My mental health really struggled this month, and I took a few days off just to provide myself with a bit of a break. I also celebrated our 5 year anniversary with my partner at the amazing Clos Maggiore restaurant (definitely worth a visit – just make sure you book months in advance!)
The festive celebrations started on the 1st, we had friends visit and we took them to Harrods Christmas Grotto to visit Santa with their daughter. Other Christmassy activities this weekend included gingerbread house decorating, ice skating at Somerset House, and putting up the Christmas decorations. I also celebrated my Grandad’s 85th birthday, met my cousin’s gorgeous baby, celebrated early Christmas in Wales with my in-laws and Christmas in Cheshire with my parents.
We finally got the money back from the con artist in Spitalfield’s Market for the art we never received, and we visited Oslo over the New Years weekend.

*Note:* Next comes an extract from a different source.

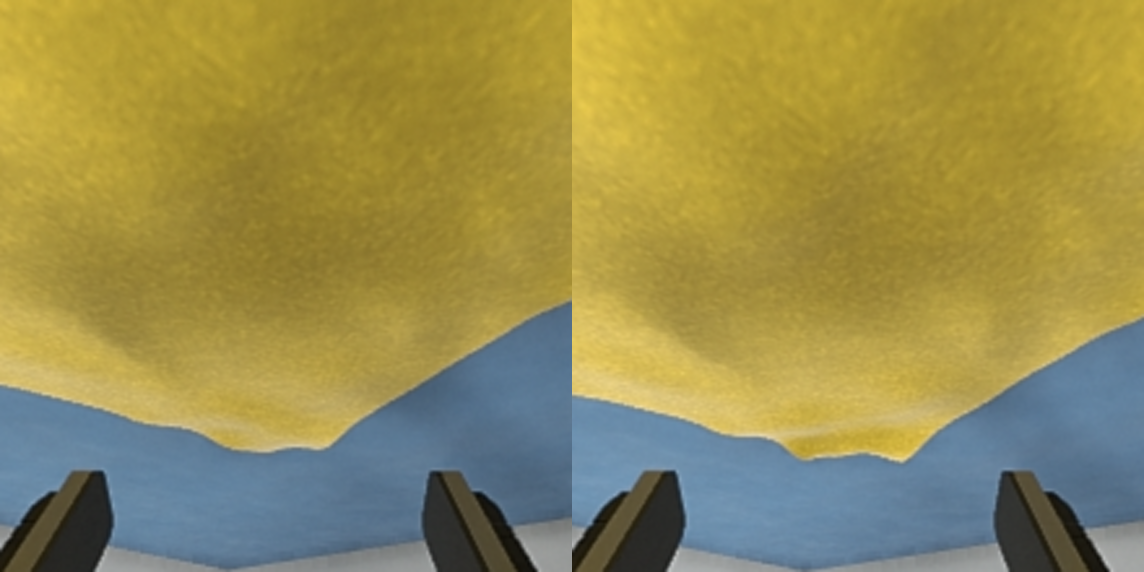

It was one of the most amazing weekends I’ve had, and Oslo is such a beautiful place.
This year had some very high highs, and some extremely low lows, and definitely goes down in history as my hardest. But, I improved my cake decorating techniques (and made loads of cakes), spent a lot of time with friends, family and my gorgeous dog, was fortunate enough to go on some lovely trips and view some incredible live performances. It taught me, in a weird way, to appreciate the bad times, because they make you so much more grateful for the good times. 2018 has taught me that if I can get through this year, I can get through anything.